1958 Apartheid in South Africa with separate stands for blacks and whites


1961 Margit Claesson becomes the first female bus driver in Sweden


1967 Sweden switches to right-hand traffic at 4:50 AM (its neighboring countries drove on the right).


In addition to the photos the description of life aboard both fascinated and made me thankful I wasn’t on one:  The first submarine had no bunks, no way to prepare hot meals, and-even worse-no toilet. Yet, I also learned the early subs would patrol on the surface, diving only briefly to engage the enemy.

Today, two crew members do ‘hot bunking’, i.e., one sleeps in a bunk when the other is on duty, have hot showers once or twice weekly, and eat every six hours. Still, you are submerged in a metal sausage floating in the ocean.

Exiting this exhibit we went for a quick stroll by two ships docked outside, then left with a boatload of info swimming in our heads.

Yet, we did visit another maritime building a few days later. Max had read about the Ropewalk, once the longest one in Europe and still Sweden’s longest wooden building.


Since 1692 tradesmen made rope here from scratch to use as lines aboard their ships. The building we were going to see stretched to more than 300 meters long and had been in operation until 1960.  We had seen a display about this trade on the Maritime Museum including photos from the 1900s (the one below shows men getting ready to spin the carded material).


Intrigued, we thought it would be a mistake to overlook this site.

Because the island of Lindholmen is part of Karlskrona’s active naval base, we needed to use our passports to book the tour. Transported by the hop-on-hop-off boat, we were met by a volunteer guide associated with the Karlskrona Dockyard Society. His organization was responsible for a lot of the preservation of these historical naval structures. A current project is the construction of a square-rig hull to demonstrate the shipbuilding techniques before the use of modern equipment.

*In 2017 the 2009 marketing idea to install webcams overlooking Karlskrona backfired when a local noticed the comings and goings of Sweden’s fleet of five, non-nuclear subs.

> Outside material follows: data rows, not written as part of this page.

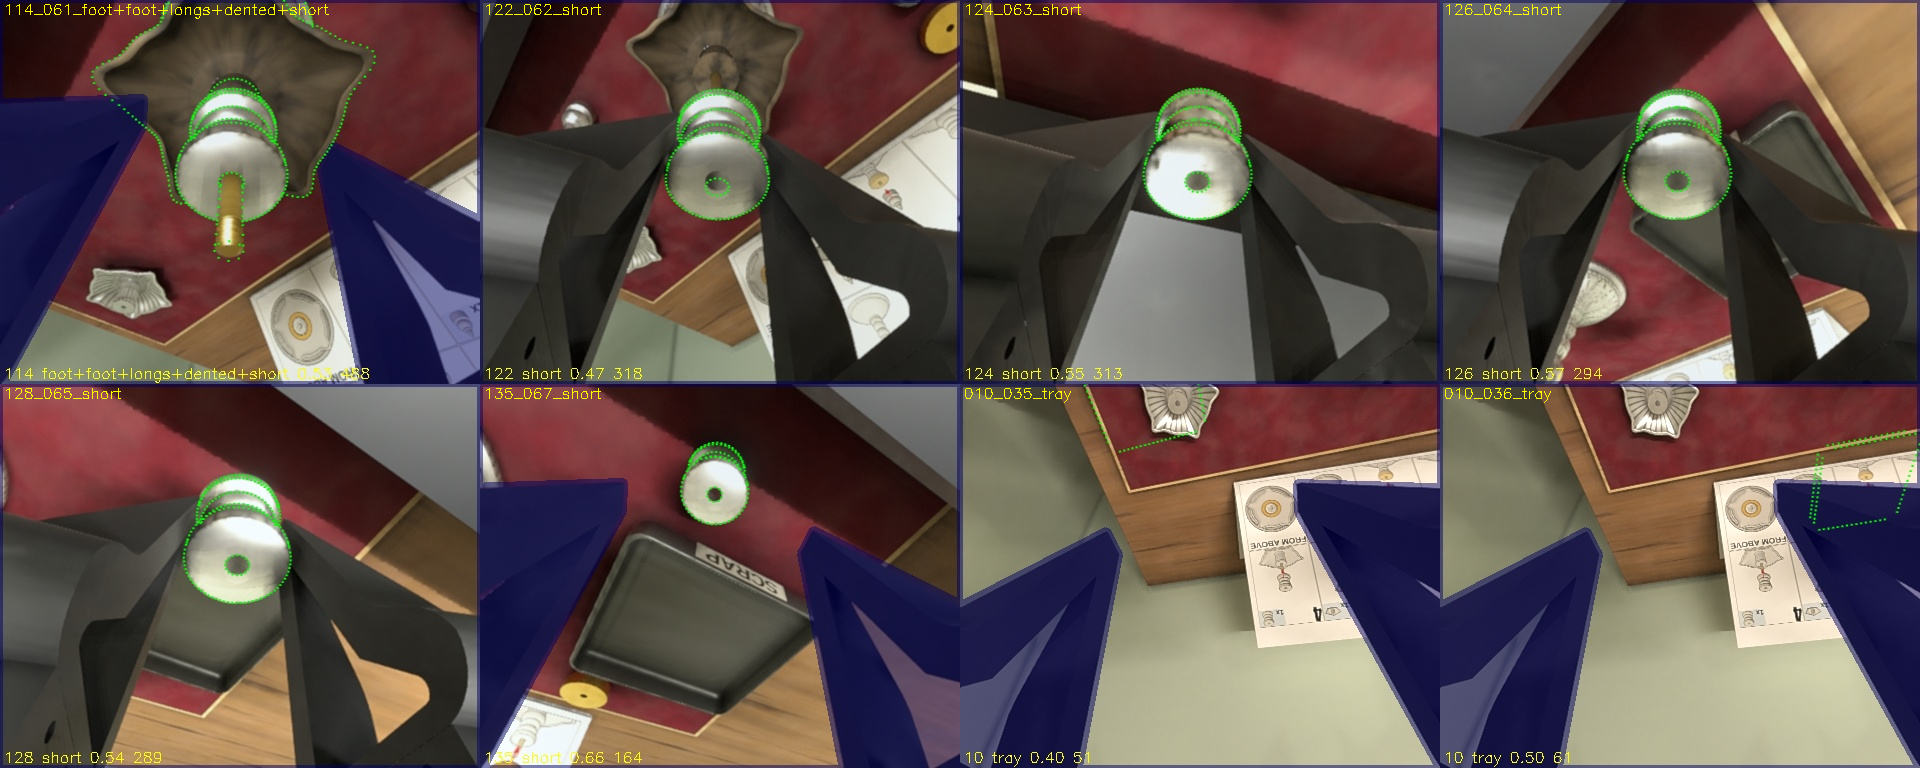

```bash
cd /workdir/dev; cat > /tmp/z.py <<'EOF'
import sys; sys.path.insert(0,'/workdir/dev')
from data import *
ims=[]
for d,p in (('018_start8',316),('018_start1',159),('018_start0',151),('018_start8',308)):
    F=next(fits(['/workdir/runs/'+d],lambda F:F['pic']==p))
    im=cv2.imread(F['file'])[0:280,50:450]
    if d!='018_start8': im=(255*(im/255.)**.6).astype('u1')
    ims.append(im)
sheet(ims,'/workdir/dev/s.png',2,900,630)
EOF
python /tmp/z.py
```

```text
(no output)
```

After a bit of a spat, the town agreed to remove them. We had spotted radar-deflecting ships like the new ones built at Bath Iron Works when on the ferry from Aspo but, once on the base, we couldn’t take photos of the vessels.

Since only two tourists had signed up for the visit-that being we-the guide treated us to a private tour. This meant we peppered him with questions, the poor guide, as he unraveled the process of rope-making. We even had the opportunity to make a piece of rope using a contraption we’d seen in the historical photos.


It’s easy to forget the pipeline of supplies needed to equip a navy, but standing in this building quickly brings the importance of trades, such as rope-making, to the forefront.


Because the materials shorten as they’re twisted, the building’s length matched the specification for making the standard length of rope. He pointed out the measurements noted on the wall, with one dating from the origins of the building.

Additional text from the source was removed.